Nifty vs. Thrifty

Thursday, July 30, 2009

Are you a nag?


Do you feel like you are often asking, begging, or pleading for something to happen and no one listens? Maybe you need a different approach!

Women are often not very good at putting healthy boundaries in place. It is often seen as “being a bitch” if you put your foot down on something. But this isn’t so. Putting your foot down on something and then giving consequences is often a healthy and productive way of getting to a solution.

Children, especially, crave limits and boundaries. They will often push you to your limits to find out if you really mean what you say and if they are safe someone who is confident and secure. This set of behaviors which invole testing starts at a very young age and can easily go into adulthood. There are steps you can take to allow a more productive outcome (and a happier family dynamic!)

First, ask yourself if the expectation is reasonable (i.e. is it fair to make my 3 year old clean the toilet rim every time he pees for example, or do I need to just choose my battles). Next, if your expectation is reasonable, set the rules and expectations in a clear, age appropriate way and explain why it is necessary for the problem to be solved (i.e. “You room needs to stay clean so that it’s a safe place and you learn responsibility when you’re on your own”. A three, for example, they do not need to know all the reasons other than you are the parent and that you know whats best for them. Then explain the consequences.

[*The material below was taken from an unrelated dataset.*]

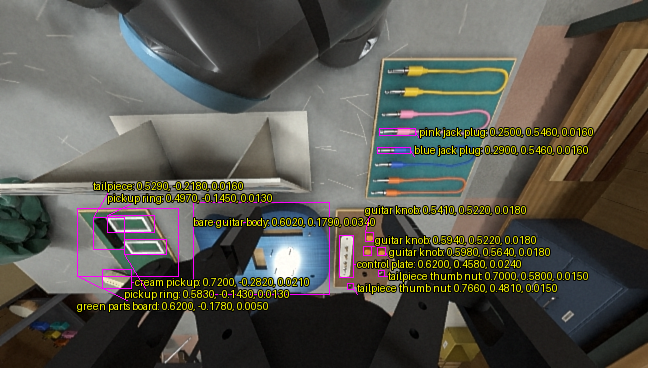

Consequences are tough but a necessary part of raising a child. If your child doesn’t learn consequences now it will be a lot tougher when they are out on their own and they don’t think they have to pay their bills or get to their job on time. When giving consequences, do it in a direct and unemotional way. DO NOT DISCUSS DURING THE CONSEQUENCE!! You can discuss later if appropriate but NEVER during the consequence. IF you get in a debate about it then it will seem like you are trying to prove yourself as if what you’re saying may be negotiable. If you have thought long and hard about this situation than feel confident that you are doing the right thing. Believe me, they will respect you for it later!

Are you sick of asking your husband or significant other for the same thing over and over again? Think about the problem and the solution and sit down with your husband and explain that you do not want to keep discussing this problem and therefore ask him how the 2 of you can solve the problem as a team. Use “we” statements. Instead of “you” need to fix this problem, say “we” need to fix this problem! If the problem is that you need more help around the house for example, explain how you feel than set boundaries by stating that if the problem doesn’t change than you will need to hire someone (for example). Set a deadline and then drop the issue. Sometimes it takes some creativity to come up with a solution that works for both of you so be open minded.

If you’re a person who is known to give empty threats than it will take some time for people to learn that you mean what you say and this can be a grueling task for all involved. Hang in there…the payoffs will be a happier you and ultimately a happier family!!